Dégradation de l’accès aux soins, tensions sur les effectifs et menaces de fermetures : onze présidents et présidentes de conseil de surveillance de centres hospitaliers français, dont celle d’Esquirol à Limoges en Haute-Vienne, et celle de la Valette à Saint-Vaury en Creuse, ont adressé un courrier à Geneviève Darrieussecq, ministre de la Santé, pour l’interpeller sur la situation de la psychiatrie publique.
Une situation qui s'enlise
C’est depuis des années et des années un serpent de mer, sauf que ceux qui le combattent ont plutôt l’impression d’être dans le désert : la psychiatrie française, particulièrement publique, est en grande souffrance.
Cette formule, on pouvait déjà la lire dans la presse il y a plus de dix ans, et même avant encore. Quelques chiffres pour confirmer : entre 1997 et 2015, près de 15 000 lits de psychiatrie auraient été fermés en France quand, entre 2010 et 2016, 300 000 personnes supplémentaires auraient été suivies. Et on estime aujourd’hui que près de treize millions de Français sont victimes de troubles psychiques chaque année, avec une dégradation particulièrement alarmante chez les jeunes, dont les 18-24 ans !
À tel point que Michel Barnier annonçait, fin septembre, vouloir en faire une grande cause nationale pour 2025, moins de trois semaines après sa nomination au poste de Premier ministre.
Il faut agir rapidement
Mais effet d’annonce ou volonté réelle ? C’est en partie pour le savoir que onze présidents de conseil de surveillance de centres hospitalier ont cosigné un courrier à la ministre de la Santé, Geneviève Darrieussecq.
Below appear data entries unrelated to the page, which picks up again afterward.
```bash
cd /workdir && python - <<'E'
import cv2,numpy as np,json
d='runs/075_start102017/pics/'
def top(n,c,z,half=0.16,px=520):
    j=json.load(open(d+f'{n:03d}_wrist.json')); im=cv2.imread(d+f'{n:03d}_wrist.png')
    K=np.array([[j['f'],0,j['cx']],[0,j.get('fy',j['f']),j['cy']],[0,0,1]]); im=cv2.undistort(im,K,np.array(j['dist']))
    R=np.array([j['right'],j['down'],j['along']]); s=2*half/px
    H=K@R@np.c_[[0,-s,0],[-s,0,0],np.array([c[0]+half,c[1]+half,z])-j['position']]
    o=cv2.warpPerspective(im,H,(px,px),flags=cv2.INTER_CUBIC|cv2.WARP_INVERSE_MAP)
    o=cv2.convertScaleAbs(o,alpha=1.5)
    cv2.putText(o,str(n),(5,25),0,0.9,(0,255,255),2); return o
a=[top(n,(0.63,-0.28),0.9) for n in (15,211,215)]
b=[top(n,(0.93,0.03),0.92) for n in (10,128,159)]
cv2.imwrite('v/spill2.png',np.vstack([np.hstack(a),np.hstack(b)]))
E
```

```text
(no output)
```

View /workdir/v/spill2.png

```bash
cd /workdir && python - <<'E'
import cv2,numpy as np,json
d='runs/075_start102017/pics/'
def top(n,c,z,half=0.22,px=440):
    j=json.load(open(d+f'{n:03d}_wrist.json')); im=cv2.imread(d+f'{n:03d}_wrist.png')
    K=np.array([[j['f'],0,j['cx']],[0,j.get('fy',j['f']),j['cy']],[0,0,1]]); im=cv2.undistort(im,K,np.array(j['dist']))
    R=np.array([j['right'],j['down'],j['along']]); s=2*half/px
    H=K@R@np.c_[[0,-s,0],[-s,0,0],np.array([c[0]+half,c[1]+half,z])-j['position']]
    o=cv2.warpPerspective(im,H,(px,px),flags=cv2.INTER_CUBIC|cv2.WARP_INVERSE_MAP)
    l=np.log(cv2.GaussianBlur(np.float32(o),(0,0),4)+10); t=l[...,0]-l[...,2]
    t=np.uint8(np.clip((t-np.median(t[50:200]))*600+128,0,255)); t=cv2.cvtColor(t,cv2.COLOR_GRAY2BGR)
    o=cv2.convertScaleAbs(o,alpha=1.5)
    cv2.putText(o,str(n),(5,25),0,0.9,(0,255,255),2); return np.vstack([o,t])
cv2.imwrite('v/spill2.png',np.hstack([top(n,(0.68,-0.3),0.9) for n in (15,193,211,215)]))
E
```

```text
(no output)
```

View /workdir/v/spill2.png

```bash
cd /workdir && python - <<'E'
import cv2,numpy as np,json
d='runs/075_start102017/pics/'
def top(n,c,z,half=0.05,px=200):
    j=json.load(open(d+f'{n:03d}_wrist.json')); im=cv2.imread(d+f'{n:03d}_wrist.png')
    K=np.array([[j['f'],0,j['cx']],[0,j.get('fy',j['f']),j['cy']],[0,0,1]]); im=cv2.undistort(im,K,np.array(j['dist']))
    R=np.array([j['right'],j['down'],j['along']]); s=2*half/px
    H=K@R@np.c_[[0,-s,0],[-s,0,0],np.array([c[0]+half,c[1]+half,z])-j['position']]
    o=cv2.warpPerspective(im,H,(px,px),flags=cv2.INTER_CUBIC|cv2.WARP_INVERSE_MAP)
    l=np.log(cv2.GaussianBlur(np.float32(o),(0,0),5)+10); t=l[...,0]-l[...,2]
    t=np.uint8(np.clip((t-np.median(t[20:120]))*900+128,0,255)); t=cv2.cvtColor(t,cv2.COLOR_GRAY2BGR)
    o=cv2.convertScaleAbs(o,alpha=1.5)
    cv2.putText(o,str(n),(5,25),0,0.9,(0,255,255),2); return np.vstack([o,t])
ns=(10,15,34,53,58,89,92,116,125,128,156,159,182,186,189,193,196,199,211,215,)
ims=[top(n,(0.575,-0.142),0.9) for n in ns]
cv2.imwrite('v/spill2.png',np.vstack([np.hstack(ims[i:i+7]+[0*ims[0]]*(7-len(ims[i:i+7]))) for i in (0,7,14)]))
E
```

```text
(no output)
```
Parmi les signataires, Marie-Christine Bunlon, pour le CH La Valette à Saint-Vaury en Creuse, et Gulsen Yildirim, pour le CH Esquirol à Limoges en Haute-Vienne. Pour cette dernière, "l’attente, c'est déjà de faire en sorte d’avoir une réponse de la ministre de la Santé, puisque nous avons souhaité un rendez-vous avec elle, pour non pas dénoncer la situation, mais pour apporter notre contribution à cette grande cause nationale. Il y a des réponses rapides à apporter. Déjà, en termes de moyens humains."
Moyens humains, et financiers bien sûr, comme partout, les nœuds du problème. Sont dénoncés, pêle-mêle : un manque d’attractivité, quand près de 23% des postes de psychiatres sont vacants au sein de l’hôpital public, selon la Fédération Nationale Hospitalière. Les tensions sur les personnels médicaux et paramédicaux, qui amènent les fermetures de lits et de centres évoquées plus haut. La dégradation générale de l’accès aux soins qui en est induite, et on en passe...
Sans oublier toutefois les conséquences sur les plus jeunes, particulièrement dénoncées.
Rien qu’en Creuse, deux unités de pédopsychiatrie pourraient fermer prochainement, faute de praticiens. Sont concernées l’Hermitage à La Souterraine, et la Petite Maison à Guéret. L’Agence Régionale de Santé doit d’ailleurs se prononcer sur ces cas en novembre.
Des situations que regrette forcément Gulsen Yildirim : "on n’a pas les moyens de prendre en charge correctement ces jeunes, alors qu’en grandissant, leurs troubles s’accroissent. Et on se retrouve alors face à des jeunes qui sont en grande souffrance, et cela explique parfois cette violence qu’ils expriment d’une manière ou d’une autre."